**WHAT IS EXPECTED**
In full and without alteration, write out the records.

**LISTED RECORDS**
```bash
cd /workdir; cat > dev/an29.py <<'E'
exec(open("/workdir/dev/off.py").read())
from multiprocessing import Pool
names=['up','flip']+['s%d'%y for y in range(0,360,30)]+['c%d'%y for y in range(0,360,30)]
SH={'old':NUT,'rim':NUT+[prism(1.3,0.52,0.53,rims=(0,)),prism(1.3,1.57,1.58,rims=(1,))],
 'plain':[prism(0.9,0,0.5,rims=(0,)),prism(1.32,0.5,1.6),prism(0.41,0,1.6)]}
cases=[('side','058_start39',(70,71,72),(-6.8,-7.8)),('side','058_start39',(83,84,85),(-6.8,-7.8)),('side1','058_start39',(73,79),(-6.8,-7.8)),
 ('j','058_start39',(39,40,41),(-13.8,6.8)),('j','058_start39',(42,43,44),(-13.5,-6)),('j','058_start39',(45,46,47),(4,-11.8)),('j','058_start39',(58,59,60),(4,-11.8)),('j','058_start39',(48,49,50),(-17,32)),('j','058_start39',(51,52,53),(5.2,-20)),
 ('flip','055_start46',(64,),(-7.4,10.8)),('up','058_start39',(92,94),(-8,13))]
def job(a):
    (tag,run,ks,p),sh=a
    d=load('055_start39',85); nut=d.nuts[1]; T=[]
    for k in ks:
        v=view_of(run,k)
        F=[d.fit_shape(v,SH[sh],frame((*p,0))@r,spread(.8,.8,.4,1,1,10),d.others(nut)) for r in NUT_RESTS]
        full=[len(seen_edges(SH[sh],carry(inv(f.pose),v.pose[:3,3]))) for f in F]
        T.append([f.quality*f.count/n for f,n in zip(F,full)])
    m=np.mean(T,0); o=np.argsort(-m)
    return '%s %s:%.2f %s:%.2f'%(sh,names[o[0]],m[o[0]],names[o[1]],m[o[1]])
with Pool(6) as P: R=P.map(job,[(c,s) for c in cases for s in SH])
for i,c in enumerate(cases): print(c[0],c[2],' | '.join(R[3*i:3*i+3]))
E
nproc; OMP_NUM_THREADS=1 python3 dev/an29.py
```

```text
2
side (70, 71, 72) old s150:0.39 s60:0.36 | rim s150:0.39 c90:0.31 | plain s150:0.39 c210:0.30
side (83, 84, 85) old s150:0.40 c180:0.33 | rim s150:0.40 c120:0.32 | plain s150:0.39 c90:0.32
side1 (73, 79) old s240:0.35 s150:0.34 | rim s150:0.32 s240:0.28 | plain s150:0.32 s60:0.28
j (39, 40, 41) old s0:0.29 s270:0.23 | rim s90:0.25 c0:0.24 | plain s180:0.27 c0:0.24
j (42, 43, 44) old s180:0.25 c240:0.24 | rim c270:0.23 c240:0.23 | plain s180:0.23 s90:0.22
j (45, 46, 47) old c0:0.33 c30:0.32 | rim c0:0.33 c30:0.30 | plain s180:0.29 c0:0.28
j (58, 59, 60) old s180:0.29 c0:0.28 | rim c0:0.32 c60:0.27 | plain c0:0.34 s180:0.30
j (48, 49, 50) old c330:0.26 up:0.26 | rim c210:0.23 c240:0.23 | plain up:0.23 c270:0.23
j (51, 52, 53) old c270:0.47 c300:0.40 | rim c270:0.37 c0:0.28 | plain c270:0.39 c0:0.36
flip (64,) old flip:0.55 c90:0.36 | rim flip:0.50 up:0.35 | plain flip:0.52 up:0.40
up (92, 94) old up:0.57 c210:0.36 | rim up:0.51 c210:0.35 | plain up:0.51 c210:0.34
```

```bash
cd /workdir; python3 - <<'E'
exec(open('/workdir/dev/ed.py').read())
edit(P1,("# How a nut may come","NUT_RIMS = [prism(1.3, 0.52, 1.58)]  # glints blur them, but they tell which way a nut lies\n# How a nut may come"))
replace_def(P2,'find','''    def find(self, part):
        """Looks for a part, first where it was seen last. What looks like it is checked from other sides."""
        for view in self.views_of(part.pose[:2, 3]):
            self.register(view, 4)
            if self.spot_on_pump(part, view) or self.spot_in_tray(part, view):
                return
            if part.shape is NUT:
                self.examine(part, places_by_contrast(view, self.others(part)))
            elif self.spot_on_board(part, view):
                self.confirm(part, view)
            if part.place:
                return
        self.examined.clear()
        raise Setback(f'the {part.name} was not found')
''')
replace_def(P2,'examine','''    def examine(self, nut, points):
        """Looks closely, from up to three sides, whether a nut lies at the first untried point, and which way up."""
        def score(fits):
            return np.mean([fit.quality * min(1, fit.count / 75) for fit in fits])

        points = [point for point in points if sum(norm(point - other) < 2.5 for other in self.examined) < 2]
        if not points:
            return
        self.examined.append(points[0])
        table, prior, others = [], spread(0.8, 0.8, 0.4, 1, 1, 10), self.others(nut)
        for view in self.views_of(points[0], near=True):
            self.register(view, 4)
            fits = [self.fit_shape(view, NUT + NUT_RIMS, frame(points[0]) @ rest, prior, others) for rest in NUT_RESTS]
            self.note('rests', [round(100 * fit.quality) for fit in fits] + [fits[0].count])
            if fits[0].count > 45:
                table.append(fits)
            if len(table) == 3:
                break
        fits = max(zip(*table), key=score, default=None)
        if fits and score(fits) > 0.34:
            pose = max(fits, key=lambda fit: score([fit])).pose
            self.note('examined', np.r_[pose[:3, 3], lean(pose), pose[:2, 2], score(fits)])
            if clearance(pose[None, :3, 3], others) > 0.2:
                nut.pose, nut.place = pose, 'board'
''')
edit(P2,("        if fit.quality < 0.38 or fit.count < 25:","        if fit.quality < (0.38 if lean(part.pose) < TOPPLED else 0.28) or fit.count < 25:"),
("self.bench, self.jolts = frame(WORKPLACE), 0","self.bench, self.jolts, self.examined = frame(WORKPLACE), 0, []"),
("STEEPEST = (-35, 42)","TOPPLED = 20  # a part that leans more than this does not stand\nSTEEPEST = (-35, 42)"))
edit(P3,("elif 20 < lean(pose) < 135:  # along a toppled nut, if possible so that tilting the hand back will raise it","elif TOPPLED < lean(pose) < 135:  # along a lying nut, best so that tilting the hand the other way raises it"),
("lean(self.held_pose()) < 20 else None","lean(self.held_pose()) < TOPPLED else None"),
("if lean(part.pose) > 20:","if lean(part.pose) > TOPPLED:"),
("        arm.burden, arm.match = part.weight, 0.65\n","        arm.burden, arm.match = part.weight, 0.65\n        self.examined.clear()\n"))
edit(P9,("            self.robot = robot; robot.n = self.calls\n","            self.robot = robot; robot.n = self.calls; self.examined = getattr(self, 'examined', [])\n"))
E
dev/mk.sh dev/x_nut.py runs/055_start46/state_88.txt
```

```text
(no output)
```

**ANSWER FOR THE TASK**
```bash
cd /workdir; cat > dev/an29.py <<'E'
exec(open("/workdir/dev/off.py").read())
from multiprocessing import Pool
names=['up','flip']+['s%d'%y for y in range(0,360,30)]+['c%d'%y for y in range(0,360,30)]
SH={'old':NUT,'rim':NUT+[prism(1.3,0.52,0.53,rims=(0,)),prism(1.3,1.57,1.58,rims=(1,))],
 'plain':[prism(0.9,0,0.5,rims=(0,)),prism(1.32,0.5,1.6),prism(0.41,0,1.6)]}
cases=[('side','058_start39',(70,71,72),(-6.8,-7.8)),('side','058_start39',(83,84,85),(-6.8,-7.8)),('side1','058_start39',(73,79),(-6.8,-7.8)),
 ('j','058_start39',(39,40,41),(-13.8,6.8)),('j','058_start39',(42,43,44),(-13.5,-6)),('j','058_start39',(45,46,47),(4,-11.8)),('j','058_start39',(58,59,60),(4,-11.8)),('j','058_start39',(48,49,50),(-17,32)),('j','058_start39',(51,52,53),(5.2,-20)),
 ('flip','055_start46',(64,),(-7.4,10.8)),('up','058_start39',(92,94),(-8,13))]
def job(a):
    (tag,run,ks,p),sh=a
    d=load('055_start39',85); nut=d.nuts[1]; T=[]
    for k in ks:
        v=view_of(run,k)
        F=[d.fit_shape(v,SH[sh],frame((*p,0))@r,spread(.8,.8,.4,1,1,10),d.others(nut)) for r in NUT_RESTS]
        full=[len(seen_edges(SH[sh],carry(inv(f.pose),v.pose[:3,3]))) for f in F]
        T.append([f.quality*f.count/n for f,n in zip(F,full)])
    m=np.mean(T,0); o=np.argsort(-m)
    return '%s %s:%.2f %s:%.2f'%(sh,names[o[0]],m[o[0]],names[o[1]],m[o[1]])
with Pool(6) as P: R=P.map(job,[(c,s) for c in cases for s in SH])
for i,c in enumerate(cases): print(c[0],c[2],' | '.join(R[3*i:3*i+3]))
E
nproc; OMP_NUM_THREADS=1 python3 dev/an29.py
```

```text
2
side (70, 71, 72) old s150:0.39 s60:0.36 | rim s150:0.39 c90:0.31 | plain s150:0.39 c210:0.30
side (83, 84, 85) old s150:0.40 c180:0.33 | rim s150:0.40 c120:0.32 | plain s150:0.39 c90:0.32
side1 (73, 79) old s240:0.35 s150:0.34 | rim s150:0.32 s240:0.28 | plain s150:0.32 s60:0.28
j (39, 40, 41) old s0:0.29 s270:0.23 | rim s90:0.25 c0:0.24 | plain s180:0.27 c0:0.24
j (42, 43, 44) old s180:0.25 c240:0.24 | rim c270:0.23 c240:0.23 | plain s180:0.23 s90:0.22
j (45, 46, 47) old c0:0.33 c30:0.32 | rim c0:0.33 c30:0.30 | plain s180:0.29 c0:0.28
j (58, 59, 60) old s180:0.29 c0:0.28 | rim c0:0.32 c60:0.27 | plain c0:0.34 s180:0.30
j (48, 49, 50) old c330:0.26 up:0.26 | rim c210:0.23 c240:0.23 | plain up:0.23 c270:0.23
j (51, 52, 53) old c270:0.47 c300:0.40 | rim c270:0.37 c0:0.28 | plain c270:0.39 c0:0.36
flip (64,) old flip:0.55 c90:0.36 | rim flip:0.50 up:0.35 | plain flip:0.52 up:0.40
up (92, 94) old up:0.57 c210:0.36 | rim up:0.51 c210:0.35 | plain up:0.51 c210:0.34
```

```bash
cd /workdir; python3 - <<'E'
exec(open('/workdir/dev/ed.py').read())
edit(P1,("# How a nut may come","NUT_RIMS = [prism(1.3, 0.52, 1.58)]  # glints blur them, but they tell which way a nut lies\n# How a nut may come"))
replace_def(P2,'find','''    def find(self, part):
        """Looks for a part, first where it was seen last. What looks like it is checked from other sides."""
        for view in self.views_of(part.pose[:2, 3]):
            self.register(view, 4)
            if self.spot_on_pump(part, view) or self.spot_in_tray(part, view):
                return
            if part.shape is NUT:
                self.examine(part, places_by_contrast(view, self.others(part)))
            elif self.spot_on_board(part, view):
                self.confirm(part, view)
            if part.place:
                return
        self.examined.clear()
        raise Setback(f'the {part.name} was not found')
''')
replace_def(P2,'examine','''    def examine(self, nut, points):
        """Looks closely, from up to three sides, whether a nut lies at the first untried point, and which way up."""
        def score(fits):
            return np.mean([fit.quality * min(1, fit.count / 75) for fit in fits])

        points = [point for point in points if sum(norm(point - other) < 2.5 for other in self.examined) < 2]
        if not points:
            return
        self.examined.append(points[0])
        table, prior, others = [], spread(0.8, 0.8, 0.4, 1, 1, 10), self.others(nut)
        for view in self.views_of(points[0], near=True):
            self.register(view, 4)
            fits = [self.fit_shape(view, NUT + NUT_RIMS, frame(points[0]) @ rest, prior, others) for rest in NUT_RESTS]
            self.note('rests', [round(100 * fit.quality) for fit in fits] + [fits[0].count])
            if fits[0].count > 45:
                table.append(fits)
            if len(table) == 3:
                break
        fits = max(zip(*table), key=score, default=None)
        if fits and score(fits) > 0.34:
            pose = max(fits, key=lambda fit: score([fit])).pose
            self.note('examined', np.r_[pose[:3, 3], lean(pose), pose[:2, 2], score(fits)])
            if clearance(pose[None, :3, 3], others) > 0.2:
                nut.pose, nut.place = pose, 'board'
''')
edit(P2,("        if fit.quality < 0.38 or fit.count < 25:","        if fit.quality < (0.38 if lean(part.pose) < TOPPLED else 0.28) or fit.count < 25:"),
("self.bench, self.jolts = frame(WORKPLACE), 0","self.bench, self.jolts, self.examined = frame(WORKPLACE), 0, []"),
("STEEPEST = (-35, 42)","TOPPLED = 20  # a part that leans more than this does not stand\nSTEEPEST = (-35, 42)"))
edit(P3,("elif 20 < lean(pose) < 135:  # along a toppled nut, if possible so that tilting the hand back will raise it","elif TOPPLED < lean(pose) < 135:  # along a lying nut, best so that tilting the hand the other way raises it"),
("lean(self.held_pose()) < 20 else None","lean(self.held_pose()) < TOPPLED else None"),
("if lean(part.pose) > 20:","if lean(part.pose) > TOPPLED:"),
("        arm.burden, arm.match = part.weight, 0.65\n","        arm.burden, arm.match = part.weight, 0.65\n        self.examined.clear()\n"))
edit(P9,("            self.robot = robot; robot.n = self.calls\n","            self.robot = robot; robot.n = self.calls; self.examined = getattr(self, 'examined', [])\n"))
E
dev/mk.sh dev/x_nut.py runs/055_start46/state_88.txt
```

```text
(no output)
```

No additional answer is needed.